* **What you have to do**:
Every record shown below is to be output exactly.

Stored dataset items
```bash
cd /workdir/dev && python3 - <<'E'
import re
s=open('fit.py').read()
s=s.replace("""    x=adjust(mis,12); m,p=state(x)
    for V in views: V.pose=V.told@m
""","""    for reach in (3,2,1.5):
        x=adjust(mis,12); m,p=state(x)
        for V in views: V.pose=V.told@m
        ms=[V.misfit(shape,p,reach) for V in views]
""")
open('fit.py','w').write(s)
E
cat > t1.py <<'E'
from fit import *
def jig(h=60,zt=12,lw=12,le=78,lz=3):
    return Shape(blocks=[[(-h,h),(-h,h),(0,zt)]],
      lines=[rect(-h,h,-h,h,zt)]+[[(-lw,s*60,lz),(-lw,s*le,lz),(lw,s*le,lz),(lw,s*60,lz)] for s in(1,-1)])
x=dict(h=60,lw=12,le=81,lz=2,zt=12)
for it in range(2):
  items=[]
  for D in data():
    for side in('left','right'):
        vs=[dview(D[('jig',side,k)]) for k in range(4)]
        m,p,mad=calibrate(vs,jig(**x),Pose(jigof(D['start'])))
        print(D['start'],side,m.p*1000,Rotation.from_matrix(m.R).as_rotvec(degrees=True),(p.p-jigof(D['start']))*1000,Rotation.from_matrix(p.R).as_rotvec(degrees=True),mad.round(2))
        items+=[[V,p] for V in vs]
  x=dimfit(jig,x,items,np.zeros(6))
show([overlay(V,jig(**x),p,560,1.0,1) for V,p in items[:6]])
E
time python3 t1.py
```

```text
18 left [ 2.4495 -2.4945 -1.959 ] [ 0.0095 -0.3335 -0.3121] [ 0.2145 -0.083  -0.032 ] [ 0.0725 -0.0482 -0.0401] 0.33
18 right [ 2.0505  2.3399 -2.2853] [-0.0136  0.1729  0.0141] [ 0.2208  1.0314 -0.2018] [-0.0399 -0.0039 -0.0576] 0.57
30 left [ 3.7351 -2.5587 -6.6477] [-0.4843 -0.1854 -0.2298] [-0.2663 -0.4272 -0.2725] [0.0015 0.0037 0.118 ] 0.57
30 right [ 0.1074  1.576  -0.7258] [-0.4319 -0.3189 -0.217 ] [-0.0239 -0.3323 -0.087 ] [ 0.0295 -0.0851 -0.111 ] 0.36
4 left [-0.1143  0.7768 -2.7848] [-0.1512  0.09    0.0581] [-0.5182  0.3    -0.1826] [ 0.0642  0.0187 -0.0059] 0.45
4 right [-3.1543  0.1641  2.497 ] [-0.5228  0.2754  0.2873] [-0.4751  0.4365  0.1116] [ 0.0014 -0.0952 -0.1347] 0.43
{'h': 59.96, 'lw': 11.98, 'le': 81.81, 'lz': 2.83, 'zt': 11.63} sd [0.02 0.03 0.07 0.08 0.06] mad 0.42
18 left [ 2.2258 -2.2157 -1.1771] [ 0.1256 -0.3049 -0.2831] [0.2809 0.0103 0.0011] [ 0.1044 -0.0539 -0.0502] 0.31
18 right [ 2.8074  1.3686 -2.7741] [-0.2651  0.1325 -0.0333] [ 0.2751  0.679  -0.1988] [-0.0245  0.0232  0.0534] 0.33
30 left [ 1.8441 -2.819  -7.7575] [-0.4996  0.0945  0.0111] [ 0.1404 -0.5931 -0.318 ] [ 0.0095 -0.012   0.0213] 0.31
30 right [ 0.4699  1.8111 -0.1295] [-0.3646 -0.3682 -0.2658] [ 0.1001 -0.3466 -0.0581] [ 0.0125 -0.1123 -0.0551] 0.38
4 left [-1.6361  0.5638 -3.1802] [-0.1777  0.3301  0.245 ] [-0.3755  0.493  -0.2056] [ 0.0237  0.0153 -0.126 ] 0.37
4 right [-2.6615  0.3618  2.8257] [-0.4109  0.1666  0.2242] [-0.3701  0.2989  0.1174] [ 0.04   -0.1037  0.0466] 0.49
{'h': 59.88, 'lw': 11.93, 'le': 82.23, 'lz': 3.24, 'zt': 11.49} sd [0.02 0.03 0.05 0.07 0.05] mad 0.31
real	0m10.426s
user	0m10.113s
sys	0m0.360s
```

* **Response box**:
```bash
cd /workdir/dev && python3 - <<'E'
import re
s=open('fit.py').read()
s=s.replace("""    x=adjust(mis,12); m,p=state(x)
    for V in views: V.pose=V.told@m
""","""    for reach in (3,2,1.5):
        x=adjust(mis,12); m,p=state(x)
        for V in views: V.pose=V.told@m
        ms=[V.misfit(shape,p,reach) for V in views]
""")
open('fit.py','w').write(s)
E
cat > t1.py <<'E'
from fit import *
def jig(h=60,zt=12,lw=12,le=78,lz=3):
    return Shape(blocks=[[(-h,h),(-h,h),(0,zt)]],
      lines=[rect(-h,h,-h,h,zt)]+[[(-lw,s*60,lz),(-lw,s*le,lz),(lw,s*le,lz),(lw,s*60,lz)] for s in(1,-1)])
x=dict(h=60,lw=12,le=81,lz=2,zt=12)
for it in range(2):
  items=[]
  for D in data():
    for side in('left','right'):
        vs=[dview(D[('jig',side,k)]) for k in range(4)]
        m,p,mad=calibrate(vs,jig(**x),Pose(jigof(D['start'])))
        print(D['start'],side,m.p*1000,Rotation.from_matrix(m.R).as_rotvec(degrees=True),(p.p-jigof(D['start']))*1000,Rotation.from_matrix(p.R).as_rotvec(degrees=True),mad.round(2))
        items+=[[V,p] for V in vs]
  x=dimfit(jig,x,items,np.zeros(6))
show([overlay(V,jig(**x),p,560,1.0,1) for V,p in items[:6]])
E
time python3 t1.py
```

```text
18 left [ 2.4495 -2.4945 -1.959 ] [ 0.0095 -0.3335 -0.3121] [ 0.2145 -0.083  -0.032 ] [ 0.0725 -0.0482 -0.0401] 0.33
18 right [ 2.0505  2.3399 -2.2853] [-0.0136  0.1729  0.0141] [ 0.2208  1.0314 -0.2018] [-0.0399 -0.0039 -0.0576] 0.57
30 left [ 3.7351 -2.5587 -6.6477] [-0.4843 -0.1854 -0.2298] [-0.2663 -0.4272 -0.2725] [0.0015 0.0037 0.118 ] 0.57
30 right [ 0.1074  1.576  -0.7258] [-0.4319 -0.3189 -0.217 ] [-0.0239 -0.3323 -0.087 ] [ 0.0295 -0.0851 -0.111 ] 0.36
4 left [-0.1143  0.7768 -2.7848] [-0.1512  0.09    0.0581] [-0.5182  0.3    -0.1826] [ 0.0642  0.0187 -0.0059] 0.45
4 right [-3.1543  0.1641  2.497 ] [-0.5228  0.2754  0.2873] [-0.4751  0.4365  0.1116] [ 0.0014 -0.0952 -0.1347] 0.43
{'h': 59.96, 'lw': 11.98, 'le': 81.81, 'lz': 2.83, 'zt': 11.63} sd [0.02 0.03 0.07 0.08 0.06] mad 0.42
18 left [ 2.2258 -2.2157 -1.1771] [ 0.1256 -0.3049 -0.2831] [0.2809 0.0103 0.0011] [ 0.1044 -0.0539 -0.0502] 0.31
18 right [ 2.8074  1.3686 -2.7741] [-0.2651  0.1325 -0.0333] [ 0.2751  0.679  -0.1988] [-0.0245  0.0232  0.0534] 0.33
30 left [ 1.8441 -2.819  -7.7575] [-0.4996  0.0945  0.0111] [ 0.1404 -0.5931 -0.318 ] [ 0.0095 -0.012   0.0213] 0.31
30 right [ 0.4699  1.8111 -0.1295] [-0.3646 -0.3682 -0.2658] [ 0.1001 -0.3466 -0.0581] [ 0.0125 -0.1123 -0.0551] 0.38
4 left [-1.6361  0.5638 -3.1802] [-0.1777  0.3301  0.245 ] [-0.3755  0.493  -0.2056] [ 0.0237  0.0153 -0.126 ] 0.37
4 right [-2.6615  0.3618  2.8257] [-0.4109  0.1666  0.2242] [-0.3701  0.2989  0.1174] [ 0.04   -0.1037  0.0466] 0.49
{'h': 59.88, 'lw': 11.93, 'le': 82.23, 'lz': 3.24, 'zt': 11.49} sd [0.02 0.03 0.05 0.07 0.05] mad 0.31
real	0m10.426s
user	0m10.113s
sys	0m0.360s
```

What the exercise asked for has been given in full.